Archives

The Power of the “To Dont” List and Why You Should Keep One

Published

on

I tend to get distracted easily. I have the shiny new object syndrome disease. I tend to take time to understand what made me master a task or a skill and so I tend to make a lot of mistakes.

Which is why I have a tool in my box called the “To Dont” list. It is not my idea or a new one, but I have benefited from it a lot.

It is a list I keep of things I am not going to do.

I have a list of 3 things I want to do each week and 1 thing I want to get done daily.

I have close to 45 items on my To Dont list. Examples – writing a book, learning Mandarin, learning awesome photography skills.

Every startup CEO and entrepreneur needs a To Dont list actually. Why?

1. Limited resources. When you are small you dont have an army of direct reports who can each own an initiative and “run with it”. If you, as the CEO, are not spending time managing projects and helping remove obstacles for people, you are not getting further ahead.
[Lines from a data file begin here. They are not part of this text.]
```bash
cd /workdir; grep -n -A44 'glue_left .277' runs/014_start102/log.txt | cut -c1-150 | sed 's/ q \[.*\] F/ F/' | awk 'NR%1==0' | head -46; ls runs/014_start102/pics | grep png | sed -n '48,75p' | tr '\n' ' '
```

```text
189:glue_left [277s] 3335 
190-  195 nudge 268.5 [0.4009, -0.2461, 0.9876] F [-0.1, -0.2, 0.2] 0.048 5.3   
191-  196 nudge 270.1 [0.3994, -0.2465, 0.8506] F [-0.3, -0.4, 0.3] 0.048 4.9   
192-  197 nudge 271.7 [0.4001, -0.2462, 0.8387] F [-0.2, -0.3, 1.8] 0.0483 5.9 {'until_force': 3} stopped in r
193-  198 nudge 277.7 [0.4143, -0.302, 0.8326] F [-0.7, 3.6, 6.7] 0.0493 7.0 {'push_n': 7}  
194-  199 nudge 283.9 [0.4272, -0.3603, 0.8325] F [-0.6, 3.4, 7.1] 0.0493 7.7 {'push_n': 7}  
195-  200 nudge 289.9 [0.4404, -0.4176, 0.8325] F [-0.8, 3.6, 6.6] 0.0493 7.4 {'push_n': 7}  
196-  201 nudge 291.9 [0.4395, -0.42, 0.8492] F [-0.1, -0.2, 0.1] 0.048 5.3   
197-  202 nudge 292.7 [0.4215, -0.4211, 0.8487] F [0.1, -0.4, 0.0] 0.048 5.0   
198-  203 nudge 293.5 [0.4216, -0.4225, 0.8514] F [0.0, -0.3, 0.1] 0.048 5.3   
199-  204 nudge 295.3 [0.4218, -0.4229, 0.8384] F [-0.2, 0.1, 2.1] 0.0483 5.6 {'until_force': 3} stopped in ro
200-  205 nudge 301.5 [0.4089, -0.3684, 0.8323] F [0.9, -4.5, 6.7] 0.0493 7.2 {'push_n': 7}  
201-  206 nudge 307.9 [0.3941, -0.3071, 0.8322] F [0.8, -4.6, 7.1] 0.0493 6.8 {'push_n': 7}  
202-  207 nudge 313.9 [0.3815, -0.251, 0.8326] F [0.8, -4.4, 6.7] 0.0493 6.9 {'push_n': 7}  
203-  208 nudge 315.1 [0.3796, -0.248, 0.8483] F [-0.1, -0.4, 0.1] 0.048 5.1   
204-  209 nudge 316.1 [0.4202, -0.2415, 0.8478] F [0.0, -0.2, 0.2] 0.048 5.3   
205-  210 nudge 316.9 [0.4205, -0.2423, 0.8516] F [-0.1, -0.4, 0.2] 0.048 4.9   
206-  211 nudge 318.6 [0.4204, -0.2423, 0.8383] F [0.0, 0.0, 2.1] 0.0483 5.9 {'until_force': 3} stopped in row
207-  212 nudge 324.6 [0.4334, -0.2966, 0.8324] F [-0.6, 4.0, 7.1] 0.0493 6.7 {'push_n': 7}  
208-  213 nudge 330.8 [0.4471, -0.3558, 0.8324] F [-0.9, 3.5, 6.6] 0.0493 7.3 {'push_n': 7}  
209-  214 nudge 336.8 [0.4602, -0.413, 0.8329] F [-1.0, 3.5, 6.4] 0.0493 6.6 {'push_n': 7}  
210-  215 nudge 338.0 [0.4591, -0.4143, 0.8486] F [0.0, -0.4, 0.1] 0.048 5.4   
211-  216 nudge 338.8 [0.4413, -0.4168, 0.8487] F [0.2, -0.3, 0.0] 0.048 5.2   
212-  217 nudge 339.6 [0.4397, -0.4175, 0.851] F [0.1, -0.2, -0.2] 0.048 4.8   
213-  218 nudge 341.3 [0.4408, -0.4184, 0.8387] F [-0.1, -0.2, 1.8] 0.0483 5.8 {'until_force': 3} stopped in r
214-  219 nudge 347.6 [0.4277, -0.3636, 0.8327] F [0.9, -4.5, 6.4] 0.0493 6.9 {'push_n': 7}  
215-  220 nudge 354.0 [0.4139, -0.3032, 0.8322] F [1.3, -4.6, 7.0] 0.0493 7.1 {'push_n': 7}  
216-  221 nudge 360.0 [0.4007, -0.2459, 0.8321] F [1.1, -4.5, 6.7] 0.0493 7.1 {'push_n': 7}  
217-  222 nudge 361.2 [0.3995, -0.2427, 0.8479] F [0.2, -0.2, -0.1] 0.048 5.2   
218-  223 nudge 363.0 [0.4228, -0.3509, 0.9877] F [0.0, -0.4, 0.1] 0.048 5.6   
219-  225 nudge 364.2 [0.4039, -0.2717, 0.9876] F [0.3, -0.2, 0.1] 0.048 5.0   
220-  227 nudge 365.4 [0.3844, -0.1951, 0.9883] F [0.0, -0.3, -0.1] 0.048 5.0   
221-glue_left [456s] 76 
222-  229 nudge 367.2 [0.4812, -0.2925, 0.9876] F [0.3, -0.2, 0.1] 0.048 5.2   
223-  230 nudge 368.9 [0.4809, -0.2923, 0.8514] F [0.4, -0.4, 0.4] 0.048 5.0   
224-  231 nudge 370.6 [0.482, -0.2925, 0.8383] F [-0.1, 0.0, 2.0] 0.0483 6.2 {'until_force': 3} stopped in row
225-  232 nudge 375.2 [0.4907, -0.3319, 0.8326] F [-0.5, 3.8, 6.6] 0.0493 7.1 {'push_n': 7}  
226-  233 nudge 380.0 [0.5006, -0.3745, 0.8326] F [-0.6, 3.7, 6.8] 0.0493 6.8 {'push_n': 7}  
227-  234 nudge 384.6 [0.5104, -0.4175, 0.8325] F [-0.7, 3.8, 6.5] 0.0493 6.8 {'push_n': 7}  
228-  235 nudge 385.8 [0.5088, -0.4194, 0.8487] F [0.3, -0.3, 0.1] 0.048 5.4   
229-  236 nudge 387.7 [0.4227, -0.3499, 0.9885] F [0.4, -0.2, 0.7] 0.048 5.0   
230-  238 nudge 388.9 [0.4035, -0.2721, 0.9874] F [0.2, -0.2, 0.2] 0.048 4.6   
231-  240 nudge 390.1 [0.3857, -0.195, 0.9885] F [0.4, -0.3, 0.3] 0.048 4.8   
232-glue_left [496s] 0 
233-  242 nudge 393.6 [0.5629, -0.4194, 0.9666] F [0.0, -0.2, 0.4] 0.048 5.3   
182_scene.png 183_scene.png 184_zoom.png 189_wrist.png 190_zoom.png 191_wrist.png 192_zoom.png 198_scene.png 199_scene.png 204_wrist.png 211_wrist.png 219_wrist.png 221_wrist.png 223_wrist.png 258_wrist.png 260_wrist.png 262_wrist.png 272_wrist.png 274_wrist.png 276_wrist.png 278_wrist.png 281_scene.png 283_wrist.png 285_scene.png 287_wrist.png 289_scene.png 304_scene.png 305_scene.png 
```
I know a CEO who keeps blaming all the people she hired on her team for “not stepping up” to take responsibility for the top 3 items that the company must achieve. All along while she is working on priorities outside the core priorities she identified for the team.

2. Limited energy. If you are not spending time on your top 3 priorities for the day / week / month / quarter, and dreaming, eating, sleeping, brainstorming and executing those priorities, then your energy and brain power is being consumed by 100 other “shiny” non priorities.

It tends to be the “death by a thousand cuts” problem where 7 to 9 things take up your time, and before you know it, it has been over 4-8 weeks and you have not made any progress towards the top 3 things you need to achieve as a company to get to the next milestone.

3. Limited time. If you work 10 hours a day, god bless you. If you work 15 hours a day, you are fooling yourself into believing that you are “working and productive”. I dont know the exact capacity and stamina that different people have for work, but everyone needs some time to rest their brain, their body and their mind. 

If, for example, you believe you should spend 8 hours on your top 3 priorities and only 2 hours a day on your bottom 7 priorities, I still would question your ability to focus.

The main reason is that it is not time alone that you are spending – you are spending your energy, which is another thing you have in limited supply.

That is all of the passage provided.